Radon is a gas that can seep into homes through cracks in the foundation and other places. Once radon has found its way into your living space, it can accumulate to high levels without you even realizing it. The only way to eliminate the harmful gas is by getting rid of it with professional help. Radon mitigation specialists offer radon treatment in New Jersey to help you detect where radon may be entering your home and seal up any gaps to prevent it from coming in.
Radon is a radioactive gas that can cause lung cancer. It comes from the uranium in soil and rock and moves through the ground to enter homes. Radon gas is colorless, odorless, and tasteless, but it can cause you to develop lung cancer over time. The risk for developing lung cancer from radon exposure is greater when breathing radon for many years. You now probably know why it is essential to mitigate radon problems in your houses and prevent further entry. Luckily, there are several steps you can take to minimize the risk of having radon in your home. Firstly, you should have your home tested for radon, especially if there are smokers or people with compromised immune systems living there.
In response to high radon levels in your home, mitigation professionals are trained in the latest techniques for identifying whether radon gas is present in your home. They’ll use a monitor to measure the level of radon in your environment, make recommendations, and create an action plan.
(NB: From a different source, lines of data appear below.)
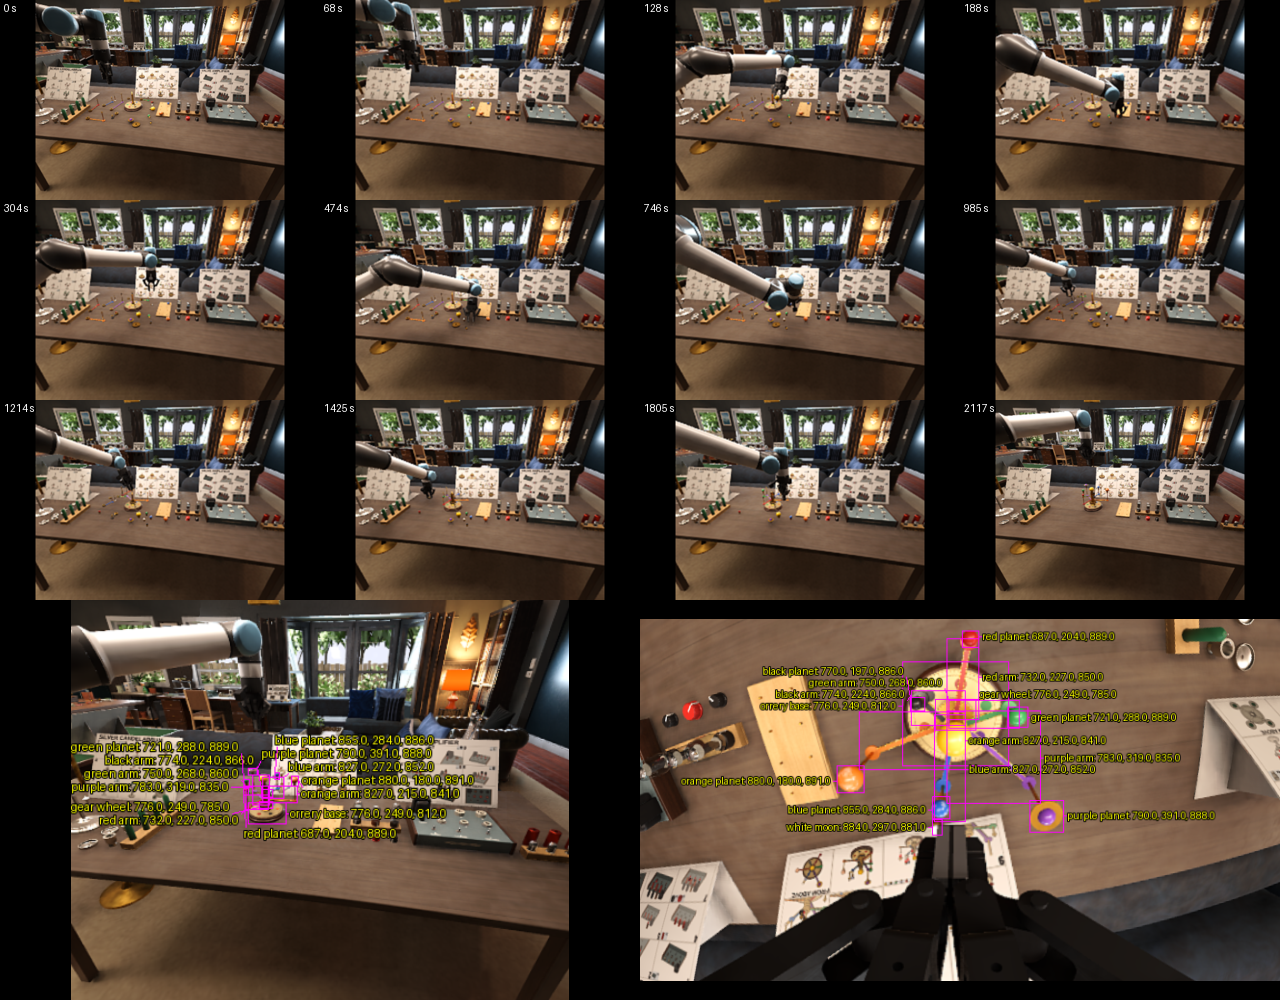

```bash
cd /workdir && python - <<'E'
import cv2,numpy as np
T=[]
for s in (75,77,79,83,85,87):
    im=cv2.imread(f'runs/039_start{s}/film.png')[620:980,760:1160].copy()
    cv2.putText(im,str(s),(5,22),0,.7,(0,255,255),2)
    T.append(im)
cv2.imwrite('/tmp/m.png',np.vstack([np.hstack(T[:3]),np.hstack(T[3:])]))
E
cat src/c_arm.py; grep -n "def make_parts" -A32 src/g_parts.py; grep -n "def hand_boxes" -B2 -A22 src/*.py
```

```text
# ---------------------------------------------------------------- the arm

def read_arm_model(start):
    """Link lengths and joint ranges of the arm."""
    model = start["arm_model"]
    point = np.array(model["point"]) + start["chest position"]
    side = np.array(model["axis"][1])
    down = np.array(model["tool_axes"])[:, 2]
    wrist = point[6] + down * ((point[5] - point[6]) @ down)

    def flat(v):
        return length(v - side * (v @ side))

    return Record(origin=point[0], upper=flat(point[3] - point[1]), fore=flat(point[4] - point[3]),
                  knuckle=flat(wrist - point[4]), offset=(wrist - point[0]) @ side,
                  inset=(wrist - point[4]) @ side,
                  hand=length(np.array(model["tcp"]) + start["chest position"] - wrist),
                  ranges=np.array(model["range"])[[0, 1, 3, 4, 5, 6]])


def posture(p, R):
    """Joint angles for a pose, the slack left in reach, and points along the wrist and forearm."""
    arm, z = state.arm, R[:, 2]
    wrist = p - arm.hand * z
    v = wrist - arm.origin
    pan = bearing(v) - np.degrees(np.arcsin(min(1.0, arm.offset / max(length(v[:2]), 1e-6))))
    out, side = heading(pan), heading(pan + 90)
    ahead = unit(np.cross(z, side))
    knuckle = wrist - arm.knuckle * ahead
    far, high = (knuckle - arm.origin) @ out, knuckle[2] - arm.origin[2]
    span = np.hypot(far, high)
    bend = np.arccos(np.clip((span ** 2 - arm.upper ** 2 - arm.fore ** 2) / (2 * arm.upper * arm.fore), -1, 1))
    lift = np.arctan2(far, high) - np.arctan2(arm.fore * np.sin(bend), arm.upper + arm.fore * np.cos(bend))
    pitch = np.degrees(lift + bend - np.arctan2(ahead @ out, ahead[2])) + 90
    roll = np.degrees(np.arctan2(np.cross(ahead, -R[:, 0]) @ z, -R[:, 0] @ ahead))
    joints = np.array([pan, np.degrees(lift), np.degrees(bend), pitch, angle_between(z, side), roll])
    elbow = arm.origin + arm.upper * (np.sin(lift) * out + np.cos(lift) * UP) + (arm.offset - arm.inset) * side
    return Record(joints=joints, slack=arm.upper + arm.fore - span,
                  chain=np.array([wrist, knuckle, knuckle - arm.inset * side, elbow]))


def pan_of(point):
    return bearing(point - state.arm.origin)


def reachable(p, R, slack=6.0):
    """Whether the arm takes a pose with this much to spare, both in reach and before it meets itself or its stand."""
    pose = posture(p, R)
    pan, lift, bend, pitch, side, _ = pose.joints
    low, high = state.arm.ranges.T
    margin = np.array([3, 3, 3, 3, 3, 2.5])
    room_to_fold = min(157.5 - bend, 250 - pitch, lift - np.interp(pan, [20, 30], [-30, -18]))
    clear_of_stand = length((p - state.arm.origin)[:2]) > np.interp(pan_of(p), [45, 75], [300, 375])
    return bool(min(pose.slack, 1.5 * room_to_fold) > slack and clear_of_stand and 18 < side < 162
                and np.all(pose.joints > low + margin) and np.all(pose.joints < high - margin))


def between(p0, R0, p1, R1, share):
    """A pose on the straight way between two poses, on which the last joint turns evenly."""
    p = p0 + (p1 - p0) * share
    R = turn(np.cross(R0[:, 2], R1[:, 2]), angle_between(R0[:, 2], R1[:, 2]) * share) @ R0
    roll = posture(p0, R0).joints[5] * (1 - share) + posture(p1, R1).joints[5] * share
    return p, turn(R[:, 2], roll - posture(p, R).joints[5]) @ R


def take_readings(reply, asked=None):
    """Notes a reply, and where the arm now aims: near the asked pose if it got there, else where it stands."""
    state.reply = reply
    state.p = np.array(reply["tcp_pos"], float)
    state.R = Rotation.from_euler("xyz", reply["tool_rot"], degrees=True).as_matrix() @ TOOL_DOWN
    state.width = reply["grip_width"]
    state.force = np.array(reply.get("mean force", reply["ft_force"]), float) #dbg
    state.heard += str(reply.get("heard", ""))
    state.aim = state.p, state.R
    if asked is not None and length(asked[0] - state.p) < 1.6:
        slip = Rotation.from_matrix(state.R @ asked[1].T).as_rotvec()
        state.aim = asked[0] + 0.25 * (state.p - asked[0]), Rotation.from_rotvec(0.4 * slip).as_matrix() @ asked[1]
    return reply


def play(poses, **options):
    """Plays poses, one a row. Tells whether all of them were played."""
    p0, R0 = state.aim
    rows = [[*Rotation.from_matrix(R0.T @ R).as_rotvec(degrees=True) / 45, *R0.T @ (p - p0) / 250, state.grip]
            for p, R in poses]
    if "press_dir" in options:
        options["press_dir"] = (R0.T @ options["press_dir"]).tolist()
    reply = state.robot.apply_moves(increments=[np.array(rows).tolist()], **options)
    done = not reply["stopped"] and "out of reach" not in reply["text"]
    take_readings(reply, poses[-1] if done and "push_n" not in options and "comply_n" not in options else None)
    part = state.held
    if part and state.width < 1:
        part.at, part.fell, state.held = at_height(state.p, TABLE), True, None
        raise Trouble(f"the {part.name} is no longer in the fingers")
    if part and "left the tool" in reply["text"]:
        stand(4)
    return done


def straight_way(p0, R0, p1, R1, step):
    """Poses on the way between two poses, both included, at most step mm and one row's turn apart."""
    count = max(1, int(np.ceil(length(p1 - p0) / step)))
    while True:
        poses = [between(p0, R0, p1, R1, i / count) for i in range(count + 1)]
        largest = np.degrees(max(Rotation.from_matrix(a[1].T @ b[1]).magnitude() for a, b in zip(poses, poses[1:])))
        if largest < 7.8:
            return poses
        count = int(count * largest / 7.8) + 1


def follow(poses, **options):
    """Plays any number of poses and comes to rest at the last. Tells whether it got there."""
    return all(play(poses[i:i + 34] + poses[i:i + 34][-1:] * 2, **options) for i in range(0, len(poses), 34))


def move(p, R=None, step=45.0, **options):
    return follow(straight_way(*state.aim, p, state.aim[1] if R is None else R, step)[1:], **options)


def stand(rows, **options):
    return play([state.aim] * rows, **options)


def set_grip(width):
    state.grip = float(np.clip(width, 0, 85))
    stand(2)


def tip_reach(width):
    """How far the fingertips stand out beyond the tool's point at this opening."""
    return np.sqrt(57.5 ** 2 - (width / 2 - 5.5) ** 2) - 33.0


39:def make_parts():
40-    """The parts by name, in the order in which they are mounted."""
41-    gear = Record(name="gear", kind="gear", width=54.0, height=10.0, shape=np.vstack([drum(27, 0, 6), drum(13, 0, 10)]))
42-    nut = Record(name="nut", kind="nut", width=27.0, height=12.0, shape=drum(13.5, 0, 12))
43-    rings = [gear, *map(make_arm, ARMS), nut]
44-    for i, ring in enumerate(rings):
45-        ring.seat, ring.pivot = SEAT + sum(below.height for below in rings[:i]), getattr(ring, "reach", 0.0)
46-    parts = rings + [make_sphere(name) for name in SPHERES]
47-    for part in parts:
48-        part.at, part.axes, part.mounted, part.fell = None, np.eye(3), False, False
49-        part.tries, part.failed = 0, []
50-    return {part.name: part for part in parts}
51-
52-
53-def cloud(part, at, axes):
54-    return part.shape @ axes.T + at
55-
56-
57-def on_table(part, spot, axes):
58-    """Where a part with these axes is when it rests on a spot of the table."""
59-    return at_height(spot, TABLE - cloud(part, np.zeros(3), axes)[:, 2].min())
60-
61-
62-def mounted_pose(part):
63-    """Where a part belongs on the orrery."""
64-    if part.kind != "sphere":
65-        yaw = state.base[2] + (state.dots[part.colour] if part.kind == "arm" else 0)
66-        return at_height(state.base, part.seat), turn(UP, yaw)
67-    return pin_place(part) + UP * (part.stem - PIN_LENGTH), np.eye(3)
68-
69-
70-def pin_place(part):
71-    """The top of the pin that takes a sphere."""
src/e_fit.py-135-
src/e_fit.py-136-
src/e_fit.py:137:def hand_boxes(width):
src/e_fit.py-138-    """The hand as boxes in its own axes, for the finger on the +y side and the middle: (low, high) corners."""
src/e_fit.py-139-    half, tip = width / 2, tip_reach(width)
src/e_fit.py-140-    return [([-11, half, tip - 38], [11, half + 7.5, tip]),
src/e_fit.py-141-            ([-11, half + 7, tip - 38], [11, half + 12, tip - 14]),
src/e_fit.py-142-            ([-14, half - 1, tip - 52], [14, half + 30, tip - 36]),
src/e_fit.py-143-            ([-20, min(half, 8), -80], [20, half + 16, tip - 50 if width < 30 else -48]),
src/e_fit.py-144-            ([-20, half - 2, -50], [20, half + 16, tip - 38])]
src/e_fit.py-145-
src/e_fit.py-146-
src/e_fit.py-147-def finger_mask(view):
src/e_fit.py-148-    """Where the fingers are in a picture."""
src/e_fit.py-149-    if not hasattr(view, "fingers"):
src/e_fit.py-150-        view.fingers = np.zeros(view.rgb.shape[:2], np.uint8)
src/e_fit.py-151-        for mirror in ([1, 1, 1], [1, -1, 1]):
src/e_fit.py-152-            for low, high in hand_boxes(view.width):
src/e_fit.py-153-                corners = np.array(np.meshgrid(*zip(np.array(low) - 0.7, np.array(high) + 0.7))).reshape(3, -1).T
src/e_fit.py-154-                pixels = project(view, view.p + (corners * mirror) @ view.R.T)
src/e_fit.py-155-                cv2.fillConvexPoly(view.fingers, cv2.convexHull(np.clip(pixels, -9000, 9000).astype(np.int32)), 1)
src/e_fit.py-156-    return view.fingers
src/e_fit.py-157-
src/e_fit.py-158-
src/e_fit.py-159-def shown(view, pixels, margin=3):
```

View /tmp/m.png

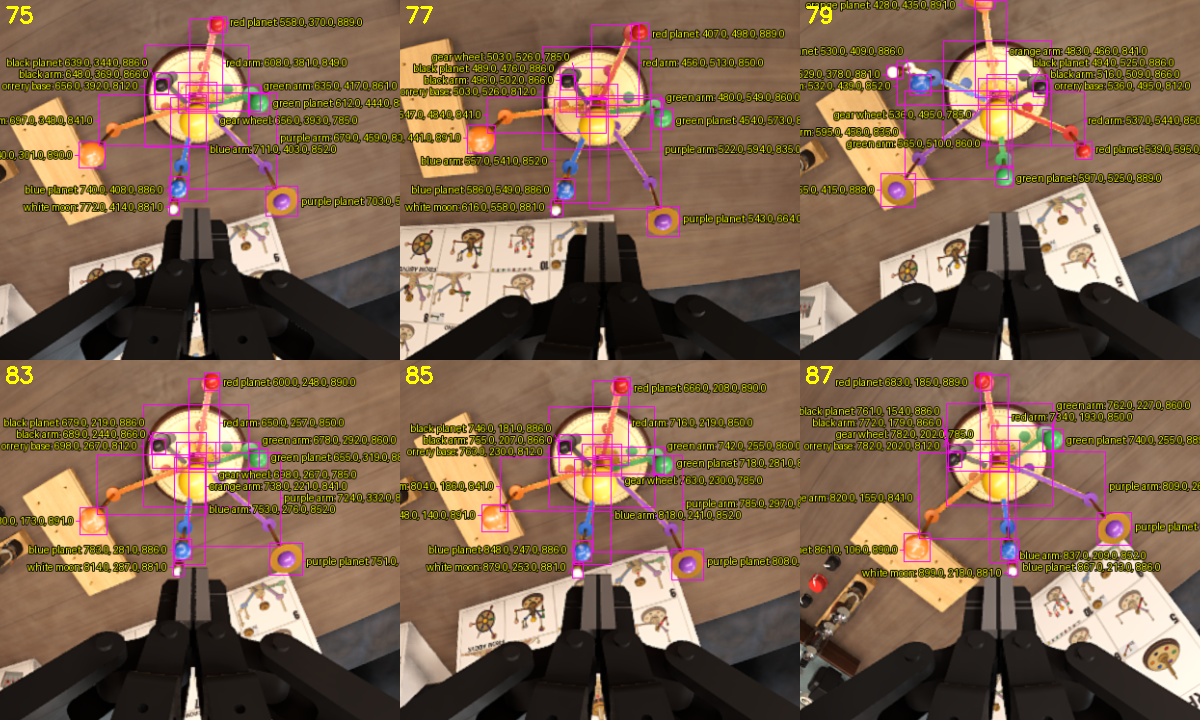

Mitigation professionals also fix up common dangers when they come across them in the process.
Radon mitigation is a process in which radon levels are reduced to safe levels in a building. The most common mitigation technique is sealing and venting. In this method, radon gas can be removed from your home or office by using a vent that is vented outside and installing a fan that keeps the air pressure in the house less than atmospheric. There are also other sophisticated methods for radon treatment, such as sub-slab-depressurization. Sub-slab depressurization has more moving parts but is less costly for big commercial buildings.